Llevamos varios años presenciando hechos vergonzosos en la política. De primeras, se puede pensar que hablo de España. Pero no, hablo del mundo en general, un mundo en el que la confianza en los altos cargos ya no existe. Y ellos se lo han buscado. Hace 3 años, en el año 2011, tuvo lugar un escándalo que conmocionó a medio planeta. Dominique Strauss-Kahn, presidente del Fondo Monetario Internacional, era acusado de intento de violación y de agresión sexual.

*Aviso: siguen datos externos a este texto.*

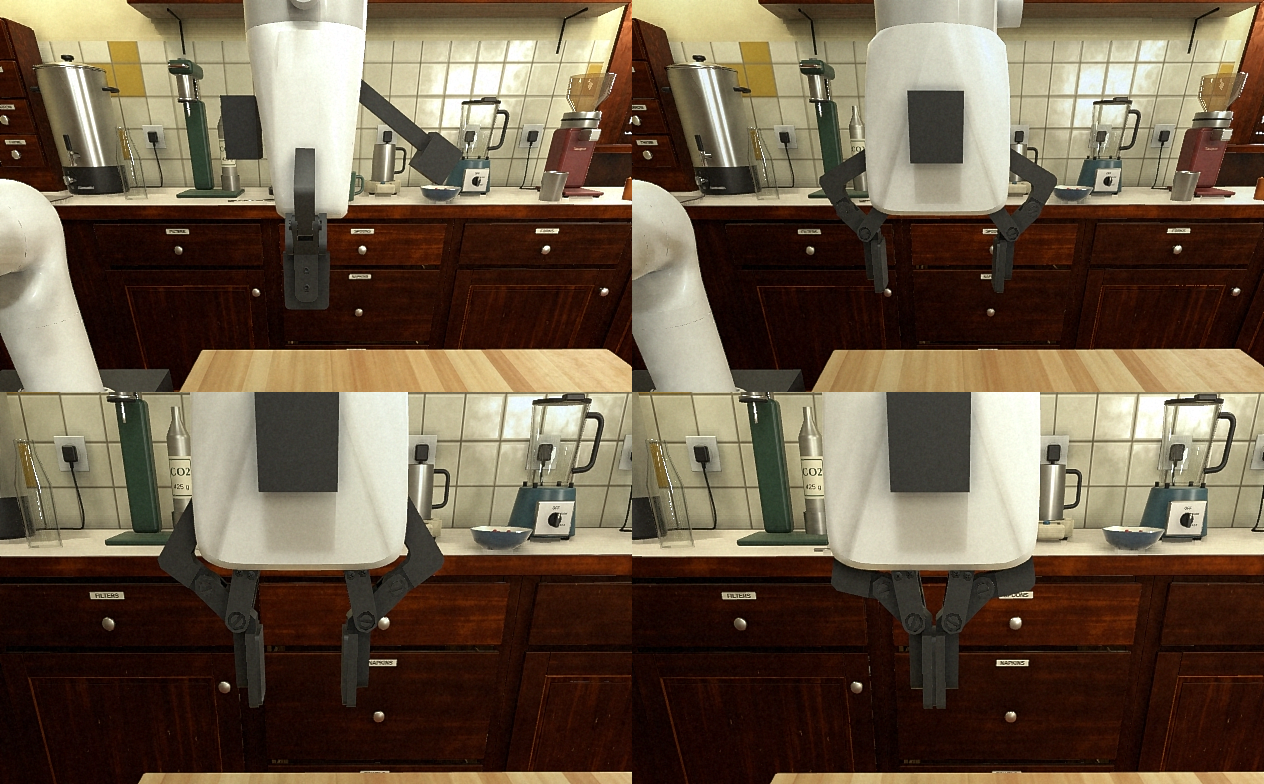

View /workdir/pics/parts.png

El neoyorquino Abel Ferrara ha sido quien ha llevado el caso DSK al cine, y la forma en la que lo ha hecho deja bastante que desear. Sí, es cierto, la película es muy mala. El director, que también ha participado en la escritura del guión, no ha sabido plasmar en esta cinta lo que el espectador quiere ver. Empieza mal, y los primeros minutos invitan al tedio, al aburrimiento más profundo.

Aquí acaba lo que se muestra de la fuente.